Meski dilakukan di tempat terpencil, tak urung, oleh terpaan angin, sisa radiasi masih mencemari sejumlah tempat. Pada tahun 1969, deposit radioaktif masih dijumpai di gandum dan susu di Amerika Utara. Publik pun makin keras bersuara agar uji nuklir dilarang.
Pada Mei 1966, Komisi Perlucutan Senjata PBB mempertemukan AS, Inggris, Kanada, Perancis, dan Uni Soviet untuk memulai perundingan uji senjata nuklir. Namun, perundingan berjalan alot. Dengan segala lika-liku, akhirnya dicapai kesepakatan larangan uji di atmosfer, di angkasa, dan bawah laut. Saat itu Presiden AS John F Kennedy mengatakan, ”Larangan uji terbatas masih lebih aman bagi AS daripada lomba senjata tanpa batas.” Kesepakatan tersebut ditandatangani di Moskwa, 5 Agustus 1963.

Foto yang diambil pada November 1945 oleh tentara AS dan dirilis dari Hiroshima Peace Memorial Museum ini memperlihatkan kerusakan di Hiroshima, tiga bulan setelah bom atom dijatuhkan pengebom B-29, Enola Gay, di kota Hiroshima, Jepang.
Tiga puluh tiga tahun kemudian, persisnya tahun 1996, Majelis Umum PBB mengadopsi Larangan Uji Nuklir Komprehensif (CTBT) yang ditandatangani oleh 71 negara, termasuk oleh mereka yang memiliki senjata nuklir. Traktat ini melarang semua ledakan uji nuklir, termasuk yang dilakukan di bawah tanah (JFK Library).
Traktat amankan dunia?
Uji nuklir memang sudah dilarang oleh Traktat CTBT 1996, tetapi Korea Utara masih melakukan uji nuklir sejak 2006. Pada era teknologi informasi canggih, uji juga bisa dilakukan dengan komputer yang menyimulasikan kondisi aslinya.

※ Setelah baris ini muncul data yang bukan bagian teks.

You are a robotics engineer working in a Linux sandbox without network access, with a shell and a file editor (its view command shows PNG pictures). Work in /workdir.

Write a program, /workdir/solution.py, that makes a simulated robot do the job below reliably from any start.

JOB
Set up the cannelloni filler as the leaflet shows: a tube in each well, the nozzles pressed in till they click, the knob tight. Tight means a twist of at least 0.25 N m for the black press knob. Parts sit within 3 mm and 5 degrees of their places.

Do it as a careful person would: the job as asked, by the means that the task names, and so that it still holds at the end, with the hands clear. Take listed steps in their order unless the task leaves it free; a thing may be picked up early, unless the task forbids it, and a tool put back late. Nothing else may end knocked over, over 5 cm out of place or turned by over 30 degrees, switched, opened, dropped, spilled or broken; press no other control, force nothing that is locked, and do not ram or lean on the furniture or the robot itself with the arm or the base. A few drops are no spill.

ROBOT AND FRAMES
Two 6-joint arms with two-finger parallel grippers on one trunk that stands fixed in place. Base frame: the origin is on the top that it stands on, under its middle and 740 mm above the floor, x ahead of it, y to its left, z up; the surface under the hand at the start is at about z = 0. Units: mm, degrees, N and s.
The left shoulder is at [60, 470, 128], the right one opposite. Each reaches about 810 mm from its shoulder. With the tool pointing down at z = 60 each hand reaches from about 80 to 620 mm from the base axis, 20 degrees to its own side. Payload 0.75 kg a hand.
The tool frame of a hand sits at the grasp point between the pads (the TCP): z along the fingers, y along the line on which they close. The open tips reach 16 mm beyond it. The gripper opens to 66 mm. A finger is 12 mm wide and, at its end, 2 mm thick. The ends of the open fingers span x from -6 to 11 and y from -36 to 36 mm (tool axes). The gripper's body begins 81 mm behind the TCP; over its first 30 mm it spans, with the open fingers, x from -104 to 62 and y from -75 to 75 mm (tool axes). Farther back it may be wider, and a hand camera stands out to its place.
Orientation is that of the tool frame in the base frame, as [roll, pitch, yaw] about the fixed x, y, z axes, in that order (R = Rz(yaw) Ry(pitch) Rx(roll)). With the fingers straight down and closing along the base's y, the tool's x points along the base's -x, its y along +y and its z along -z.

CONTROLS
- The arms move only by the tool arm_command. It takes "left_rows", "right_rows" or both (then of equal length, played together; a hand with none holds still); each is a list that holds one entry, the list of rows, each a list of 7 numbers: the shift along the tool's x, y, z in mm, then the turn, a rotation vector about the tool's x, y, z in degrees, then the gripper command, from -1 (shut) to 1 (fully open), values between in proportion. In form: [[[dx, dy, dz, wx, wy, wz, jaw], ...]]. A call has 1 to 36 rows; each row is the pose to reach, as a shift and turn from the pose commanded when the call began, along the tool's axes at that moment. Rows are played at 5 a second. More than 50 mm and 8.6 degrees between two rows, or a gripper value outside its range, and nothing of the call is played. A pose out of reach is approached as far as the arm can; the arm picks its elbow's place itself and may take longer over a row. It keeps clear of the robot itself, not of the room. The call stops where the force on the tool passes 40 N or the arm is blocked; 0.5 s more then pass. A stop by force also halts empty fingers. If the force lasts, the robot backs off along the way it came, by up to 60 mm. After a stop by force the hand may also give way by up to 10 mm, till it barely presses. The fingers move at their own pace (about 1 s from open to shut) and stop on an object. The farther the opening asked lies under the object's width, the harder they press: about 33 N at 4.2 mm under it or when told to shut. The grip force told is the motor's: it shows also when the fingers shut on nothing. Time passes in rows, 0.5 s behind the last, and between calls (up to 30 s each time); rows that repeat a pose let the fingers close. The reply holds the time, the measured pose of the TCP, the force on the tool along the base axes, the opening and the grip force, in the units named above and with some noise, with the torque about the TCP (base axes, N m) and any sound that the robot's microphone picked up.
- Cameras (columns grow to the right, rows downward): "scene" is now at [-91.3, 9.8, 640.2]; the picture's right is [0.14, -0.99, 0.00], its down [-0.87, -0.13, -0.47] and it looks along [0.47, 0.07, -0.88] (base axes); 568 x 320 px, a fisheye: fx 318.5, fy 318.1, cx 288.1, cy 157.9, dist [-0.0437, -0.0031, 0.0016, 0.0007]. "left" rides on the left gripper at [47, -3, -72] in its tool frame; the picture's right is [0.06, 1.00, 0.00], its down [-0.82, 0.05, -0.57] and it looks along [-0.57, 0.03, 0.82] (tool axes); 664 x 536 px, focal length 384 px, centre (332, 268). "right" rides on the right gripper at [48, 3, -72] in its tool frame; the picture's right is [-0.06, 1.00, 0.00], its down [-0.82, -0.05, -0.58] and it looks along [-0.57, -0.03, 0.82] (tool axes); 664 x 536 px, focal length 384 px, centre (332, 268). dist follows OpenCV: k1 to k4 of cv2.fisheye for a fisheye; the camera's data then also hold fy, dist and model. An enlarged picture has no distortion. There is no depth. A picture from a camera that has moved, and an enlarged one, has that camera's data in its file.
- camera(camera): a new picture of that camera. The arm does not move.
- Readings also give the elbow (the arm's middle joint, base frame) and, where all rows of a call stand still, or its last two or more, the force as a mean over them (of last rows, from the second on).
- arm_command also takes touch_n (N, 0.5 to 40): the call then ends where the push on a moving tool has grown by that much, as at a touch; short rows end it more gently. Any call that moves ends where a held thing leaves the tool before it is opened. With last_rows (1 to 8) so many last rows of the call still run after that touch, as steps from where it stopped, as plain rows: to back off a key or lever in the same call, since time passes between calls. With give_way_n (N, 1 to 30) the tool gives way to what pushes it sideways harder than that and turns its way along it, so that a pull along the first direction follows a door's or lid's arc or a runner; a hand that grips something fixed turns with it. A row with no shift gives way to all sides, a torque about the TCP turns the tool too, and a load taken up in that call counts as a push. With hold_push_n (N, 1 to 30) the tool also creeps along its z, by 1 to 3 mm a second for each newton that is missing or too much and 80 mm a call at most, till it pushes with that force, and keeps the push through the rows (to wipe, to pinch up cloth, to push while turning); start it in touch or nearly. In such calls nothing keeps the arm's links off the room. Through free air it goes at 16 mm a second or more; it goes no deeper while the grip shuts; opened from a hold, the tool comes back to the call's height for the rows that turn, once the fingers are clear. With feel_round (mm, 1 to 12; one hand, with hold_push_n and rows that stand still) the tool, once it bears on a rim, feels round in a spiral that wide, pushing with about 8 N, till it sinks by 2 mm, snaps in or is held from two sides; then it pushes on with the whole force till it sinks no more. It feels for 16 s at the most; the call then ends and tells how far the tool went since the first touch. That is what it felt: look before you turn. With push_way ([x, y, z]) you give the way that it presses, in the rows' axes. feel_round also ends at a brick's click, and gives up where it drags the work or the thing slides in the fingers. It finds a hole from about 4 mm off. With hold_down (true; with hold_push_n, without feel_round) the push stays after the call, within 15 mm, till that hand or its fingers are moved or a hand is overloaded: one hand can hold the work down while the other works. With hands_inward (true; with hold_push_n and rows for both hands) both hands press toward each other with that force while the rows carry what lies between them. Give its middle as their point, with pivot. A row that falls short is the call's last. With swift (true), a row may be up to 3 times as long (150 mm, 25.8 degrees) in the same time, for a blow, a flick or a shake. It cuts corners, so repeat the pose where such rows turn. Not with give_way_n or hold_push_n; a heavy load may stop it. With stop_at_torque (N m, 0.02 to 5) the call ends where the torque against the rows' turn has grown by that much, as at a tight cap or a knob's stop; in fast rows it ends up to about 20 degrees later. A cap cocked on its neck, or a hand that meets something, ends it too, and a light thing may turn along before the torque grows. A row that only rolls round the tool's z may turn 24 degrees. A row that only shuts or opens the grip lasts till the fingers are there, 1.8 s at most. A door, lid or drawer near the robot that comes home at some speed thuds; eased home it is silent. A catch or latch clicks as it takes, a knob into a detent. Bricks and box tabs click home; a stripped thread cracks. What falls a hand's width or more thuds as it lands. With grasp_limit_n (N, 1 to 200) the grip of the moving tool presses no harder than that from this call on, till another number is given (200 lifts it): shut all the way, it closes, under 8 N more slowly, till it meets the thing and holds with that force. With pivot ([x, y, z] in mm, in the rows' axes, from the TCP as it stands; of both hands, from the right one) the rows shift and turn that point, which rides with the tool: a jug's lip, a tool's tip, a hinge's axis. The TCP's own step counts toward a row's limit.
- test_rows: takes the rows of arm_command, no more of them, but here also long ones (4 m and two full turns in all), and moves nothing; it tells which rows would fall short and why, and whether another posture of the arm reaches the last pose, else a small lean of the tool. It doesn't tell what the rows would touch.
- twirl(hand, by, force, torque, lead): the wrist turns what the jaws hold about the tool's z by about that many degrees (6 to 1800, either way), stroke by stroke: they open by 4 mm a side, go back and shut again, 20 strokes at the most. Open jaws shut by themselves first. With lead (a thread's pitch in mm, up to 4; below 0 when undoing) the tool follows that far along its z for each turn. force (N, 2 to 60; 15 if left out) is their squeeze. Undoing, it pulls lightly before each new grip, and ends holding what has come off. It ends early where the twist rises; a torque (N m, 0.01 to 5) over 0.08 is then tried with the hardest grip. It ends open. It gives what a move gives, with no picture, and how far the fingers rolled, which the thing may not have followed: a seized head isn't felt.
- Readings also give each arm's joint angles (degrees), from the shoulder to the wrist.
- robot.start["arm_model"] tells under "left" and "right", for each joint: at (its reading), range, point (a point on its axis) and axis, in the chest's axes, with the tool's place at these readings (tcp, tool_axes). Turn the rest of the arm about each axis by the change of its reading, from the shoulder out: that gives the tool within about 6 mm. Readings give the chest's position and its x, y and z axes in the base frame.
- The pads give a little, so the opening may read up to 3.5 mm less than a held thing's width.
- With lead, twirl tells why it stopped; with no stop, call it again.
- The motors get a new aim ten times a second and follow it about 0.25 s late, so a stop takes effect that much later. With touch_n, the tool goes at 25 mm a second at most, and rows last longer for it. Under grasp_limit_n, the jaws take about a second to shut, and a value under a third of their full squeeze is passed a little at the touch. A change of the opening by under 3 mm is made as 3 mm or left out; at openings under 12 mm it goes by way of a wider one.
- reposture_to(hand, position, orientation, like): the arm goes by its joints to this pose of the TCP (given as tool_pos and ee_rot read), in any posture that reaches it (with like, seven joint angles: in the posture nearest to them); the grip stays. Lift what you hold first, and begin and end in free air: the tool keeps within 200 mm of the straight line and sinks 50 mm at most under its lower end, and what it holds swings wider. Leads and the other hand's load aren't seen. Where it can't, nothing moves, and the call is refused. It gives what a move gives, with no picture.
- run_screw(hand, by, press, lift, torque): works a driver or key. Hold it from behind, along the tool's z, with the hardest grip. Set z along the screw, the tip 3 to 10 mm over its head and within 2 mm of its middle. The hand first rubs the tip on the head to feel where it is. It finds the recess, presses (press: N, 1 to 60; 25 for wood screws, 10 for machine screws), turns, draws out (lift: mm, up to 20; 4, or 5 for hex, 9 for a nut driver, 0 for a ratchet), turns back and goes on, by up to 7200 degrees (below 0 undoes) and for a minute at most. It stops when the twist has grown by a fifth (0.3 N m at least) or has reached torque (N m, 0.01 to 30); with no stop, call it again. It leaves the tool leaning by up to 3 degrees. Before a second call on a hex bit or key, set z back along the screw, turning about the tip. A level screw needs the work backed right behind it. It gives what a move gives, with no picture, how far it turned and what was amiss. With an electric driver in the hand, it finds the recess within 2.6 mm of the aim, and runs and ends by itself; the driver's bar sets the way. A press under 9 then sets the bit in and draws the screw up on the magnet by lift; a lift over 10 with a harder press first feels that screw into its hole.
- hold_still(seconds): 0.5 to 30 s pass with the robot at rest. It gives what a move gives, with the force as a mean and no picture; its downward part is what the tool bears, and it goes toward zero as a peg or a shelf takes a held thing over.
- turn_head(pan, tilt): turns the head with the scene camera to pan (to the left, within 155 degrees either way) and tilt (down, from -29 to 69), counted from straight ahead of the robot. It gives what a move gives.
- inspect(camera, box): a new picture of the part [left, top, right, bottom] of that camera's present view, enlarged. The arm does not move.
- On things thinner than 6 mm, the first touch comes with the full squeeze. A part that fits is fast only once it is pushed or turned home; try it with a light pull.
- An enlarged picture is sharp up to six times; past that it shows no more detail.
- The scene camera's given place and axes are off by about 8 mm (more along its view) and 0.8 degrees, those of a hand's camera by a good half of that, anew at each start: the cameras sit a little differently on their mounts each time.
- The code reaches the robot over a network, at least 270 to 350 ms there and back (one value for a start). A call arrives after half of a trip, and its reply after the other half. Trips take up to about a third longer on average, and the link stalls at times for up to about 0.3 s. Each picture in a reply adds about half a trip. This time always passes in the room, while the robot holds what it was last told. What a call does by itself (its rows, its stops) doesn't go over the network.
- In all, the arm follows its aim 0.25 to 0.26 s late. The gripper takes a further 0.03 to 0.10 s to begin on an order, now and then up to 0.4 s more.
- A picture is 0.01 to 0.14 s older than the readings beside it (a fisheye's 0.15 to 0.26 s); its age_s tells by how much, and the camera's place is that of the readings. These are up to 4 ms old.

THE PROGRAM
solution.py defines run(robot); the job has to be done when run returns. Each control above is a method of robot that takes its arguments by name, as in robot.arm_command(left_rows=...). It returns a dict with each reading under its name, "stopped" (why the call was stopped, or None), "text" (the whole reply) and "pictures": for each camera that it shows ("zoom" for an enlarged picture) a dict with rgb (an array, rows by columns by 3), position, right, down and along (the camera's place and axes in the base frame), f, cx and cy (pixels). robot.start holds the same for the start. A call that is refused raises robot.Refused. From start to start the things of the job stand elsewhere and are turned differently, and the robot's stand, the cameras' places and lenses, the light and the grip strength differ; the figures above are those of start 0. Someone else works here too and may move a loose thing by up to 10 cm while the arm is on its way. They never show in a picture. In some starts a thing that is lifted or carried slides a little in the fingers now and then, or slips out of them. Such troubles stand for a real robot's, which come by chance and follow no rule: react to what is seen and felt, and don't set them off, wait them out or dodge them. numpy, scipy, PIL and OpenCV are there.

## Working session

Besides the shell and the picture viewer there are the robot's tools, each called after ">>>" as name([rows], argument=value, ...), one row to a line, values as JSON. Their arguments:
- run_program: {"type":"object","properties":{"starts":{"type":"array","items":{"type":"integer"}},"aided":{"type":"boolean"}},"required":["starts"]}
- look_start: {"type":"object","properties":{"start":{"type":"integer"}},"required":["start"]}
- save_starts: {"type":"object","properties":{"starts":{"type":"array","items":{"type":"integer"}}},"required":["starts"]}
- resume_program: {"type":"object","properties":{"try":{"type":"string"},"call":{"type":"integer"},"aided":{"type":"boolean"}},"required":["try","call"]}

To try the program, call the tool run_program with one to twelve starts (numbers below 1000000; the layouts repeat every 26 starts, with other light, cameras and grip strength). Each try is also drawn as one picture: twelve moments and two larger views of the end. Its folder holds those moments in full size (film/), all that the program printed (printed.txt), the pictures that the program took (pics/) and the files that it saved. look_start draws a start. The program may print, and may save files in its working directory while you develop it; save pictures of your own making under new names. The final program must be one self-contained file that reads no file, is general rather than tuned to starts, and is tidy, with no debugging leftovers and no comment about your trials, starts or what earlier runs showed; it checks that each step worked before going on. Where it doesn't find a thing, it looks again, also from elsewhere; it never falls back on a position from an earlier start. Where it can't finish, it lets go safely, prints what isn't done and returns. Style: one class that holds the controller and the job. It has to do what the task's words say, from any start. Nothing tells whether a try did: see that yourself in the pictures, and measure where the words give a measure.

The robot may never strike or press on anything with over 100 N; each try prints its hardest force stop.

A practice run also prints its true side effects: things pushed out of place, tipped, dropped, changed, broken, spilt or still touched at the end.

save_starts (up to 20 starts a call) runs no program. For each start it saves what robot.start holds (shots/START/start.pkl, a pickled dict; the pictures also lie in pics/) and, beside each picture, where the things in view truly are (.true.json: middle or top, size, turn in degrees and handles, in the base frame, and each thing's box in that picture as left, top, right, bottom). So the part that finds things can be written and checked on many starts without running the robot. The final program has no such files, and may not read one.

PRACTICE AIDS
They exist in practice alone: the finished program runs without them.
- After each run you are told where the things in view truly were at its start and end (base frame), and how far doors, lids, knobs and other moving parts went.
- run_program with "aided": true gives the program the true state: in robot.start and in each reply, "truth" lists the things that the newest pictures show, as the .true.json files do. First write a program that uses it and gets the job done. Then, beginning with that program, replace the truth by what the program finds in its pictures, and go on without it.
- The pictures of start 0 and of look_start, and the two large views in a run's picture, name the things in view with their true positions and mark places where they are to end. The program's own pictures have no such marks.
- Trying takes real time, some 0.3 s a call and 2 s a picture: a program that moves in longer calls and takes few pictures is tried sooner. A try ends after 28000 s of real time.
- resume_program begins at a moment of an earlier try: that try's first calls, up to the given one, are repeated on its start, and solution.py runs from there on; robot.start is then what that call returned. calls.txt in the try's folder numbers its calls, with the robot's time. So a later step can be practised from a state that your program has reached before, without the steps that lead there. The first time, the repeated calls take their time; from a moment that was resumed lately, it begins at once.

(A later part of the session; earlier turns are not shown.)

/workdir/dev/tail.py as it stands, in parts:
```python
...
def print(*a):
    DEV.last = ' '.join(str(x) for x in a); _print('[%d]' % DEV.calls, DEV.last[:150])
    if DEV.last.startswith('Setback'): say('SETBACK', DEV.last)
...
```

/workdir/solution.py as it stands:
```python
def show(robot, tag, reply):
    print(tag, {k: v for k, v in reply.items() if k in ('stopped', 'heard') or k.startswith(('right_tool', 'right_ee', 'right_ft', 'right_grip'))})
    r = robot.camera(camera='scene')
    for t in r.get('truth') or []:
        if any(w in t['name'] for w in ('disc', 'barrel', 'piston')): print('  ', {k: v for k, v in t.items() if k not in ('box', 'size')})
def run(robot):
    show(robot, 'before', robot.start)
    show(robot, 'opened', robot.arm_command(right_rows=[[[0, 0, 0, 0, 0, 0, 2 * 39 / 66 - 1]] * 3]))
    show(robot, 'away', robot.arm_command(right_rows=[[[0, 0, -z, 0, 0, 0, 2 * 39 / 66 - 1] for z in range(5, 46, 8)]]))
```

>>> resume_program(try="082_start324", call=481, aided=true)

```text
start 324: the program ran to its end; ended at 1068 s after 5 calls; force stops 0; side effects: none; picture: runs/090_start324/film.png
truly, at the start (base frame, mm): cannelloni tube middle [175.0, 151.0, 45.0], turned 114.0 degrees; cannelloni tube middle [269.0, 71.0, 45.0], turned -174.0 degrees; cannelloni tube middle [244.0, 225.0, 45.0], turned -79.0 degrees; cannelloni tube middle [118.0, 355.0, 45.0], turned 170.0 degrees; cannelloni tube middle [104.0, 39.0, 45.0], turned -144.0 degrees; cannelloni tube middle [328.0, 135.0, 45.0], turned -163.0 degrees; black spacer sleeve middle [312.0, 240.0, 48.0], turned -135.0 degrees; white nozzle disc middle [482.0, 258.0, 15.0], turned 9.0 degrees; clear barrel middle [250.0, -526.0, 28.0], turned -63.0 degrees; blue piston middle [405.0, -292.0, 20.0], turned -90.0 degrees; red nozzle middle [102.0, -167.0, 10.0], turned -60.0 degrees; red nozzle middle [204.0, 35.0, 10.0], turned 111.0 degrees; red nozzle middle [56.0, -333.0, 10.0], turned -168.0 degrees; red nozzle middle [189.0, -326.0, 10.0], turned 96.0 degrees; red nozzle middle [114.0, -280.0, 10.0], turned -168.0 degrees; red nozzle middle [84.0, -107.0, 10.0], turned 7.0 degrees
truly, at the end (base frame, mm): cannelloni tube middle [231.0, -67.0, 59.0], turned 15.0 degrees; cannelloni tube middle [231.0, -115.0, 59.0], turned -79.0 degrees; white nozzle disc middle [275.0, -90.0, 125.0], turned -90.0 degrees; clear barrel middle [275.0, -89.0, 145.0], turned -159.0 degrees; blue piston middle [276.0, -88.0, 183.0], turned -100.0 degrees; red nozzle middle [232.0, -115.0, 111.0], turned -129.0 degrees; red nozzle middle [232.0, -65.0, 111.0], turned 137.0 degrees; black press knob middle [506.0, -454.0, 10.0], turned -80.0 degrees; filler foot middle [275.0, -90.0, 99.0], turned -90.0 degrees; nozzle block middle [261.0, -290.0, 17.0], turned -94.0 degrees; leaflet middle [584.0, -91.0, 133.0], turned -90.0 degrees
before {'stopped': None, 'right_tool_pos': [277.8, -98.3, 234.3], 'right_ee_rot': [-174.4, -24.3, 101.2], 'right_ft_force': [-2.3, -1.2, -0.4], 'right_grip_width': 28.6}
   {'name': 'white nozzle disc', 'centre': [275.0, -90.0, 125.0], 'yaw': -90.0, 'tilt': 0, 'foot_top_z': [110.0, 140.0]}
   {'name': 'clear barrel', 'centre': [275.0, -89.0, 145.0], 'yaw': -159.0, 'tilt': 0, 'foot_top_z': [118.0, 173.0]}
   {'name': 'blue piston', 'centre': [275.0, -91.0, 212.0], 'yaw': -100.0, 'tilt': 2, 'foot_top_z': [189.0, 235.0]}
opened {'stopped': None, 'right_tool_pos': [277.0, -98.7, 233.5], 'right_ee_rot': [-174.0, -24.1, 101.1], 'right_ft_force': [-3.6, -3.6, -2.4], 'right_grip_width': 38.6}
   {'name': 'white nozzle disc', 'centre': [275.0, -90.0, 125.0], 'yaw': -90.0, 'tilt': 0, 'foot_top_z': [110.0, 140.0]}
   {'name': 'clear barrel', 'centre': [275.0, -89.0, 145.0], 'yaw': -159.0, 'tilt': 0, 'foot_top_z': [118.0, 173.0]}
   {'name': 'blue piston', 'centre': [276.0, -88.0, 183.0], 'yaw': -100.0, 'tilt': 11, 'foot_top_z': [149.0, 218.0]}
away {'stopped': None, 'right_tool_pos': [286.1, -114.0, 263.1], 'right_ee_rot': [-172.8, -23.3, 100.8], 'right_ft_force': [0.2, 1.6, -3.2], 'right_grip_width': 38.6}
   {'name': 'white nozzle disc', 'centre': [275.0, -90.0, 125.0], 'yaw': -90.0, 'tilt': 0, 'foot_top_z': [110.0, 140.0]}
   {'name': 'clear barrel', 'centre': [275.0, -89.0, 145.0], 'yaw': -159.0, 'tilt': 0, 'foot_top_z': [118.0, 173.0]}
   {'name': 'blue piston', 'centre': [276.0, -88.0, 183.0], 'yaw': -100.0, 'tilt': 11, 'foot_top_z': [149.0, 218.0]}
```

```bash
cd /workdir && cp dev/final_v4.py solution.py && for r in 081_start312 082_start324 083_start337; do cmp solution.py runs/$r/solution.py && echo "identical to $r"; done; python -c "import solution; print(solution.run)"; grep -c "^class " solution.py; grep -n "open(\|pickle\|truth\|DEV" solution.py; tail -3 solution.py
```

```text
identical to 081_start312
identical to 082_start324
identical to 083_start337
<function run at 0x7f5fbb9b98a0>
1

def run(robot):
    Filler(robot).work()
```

Kita juga kecewa bahwa AS dan Rusia sama-sama menarik diri dari Traktat INF. Apakah ketegangan di Eropa akan berulang seperti pada awal tahun 1980-an? Kondisi mencemaskan bertambah ketika sejak 24 Februari 2022 pecah perang Ukraina, yang dalam perkembangan selanjutnya Putin menyinggung kemungkinan penggunaan senjata nuklir.
Baca juga: Putin dan Isu Senjata Nuklir
Di bidang senjata strategis, perundingan New START juga tidak gampang. Rusia menyatakan akan mundur dari perundingan New START yang kedaluwarsa sejak 2021. Keadaan tambah kompleks karena AS ingin melibatkan China dalam perundingan, hal yang ditolak mentah-mentah oleh China.
Kita prihatin bahwa traktat yang sudah ada ditinggalkan, seperti INF, yang sudah habis masa berlakunya tak kunjung dibuat yang baru.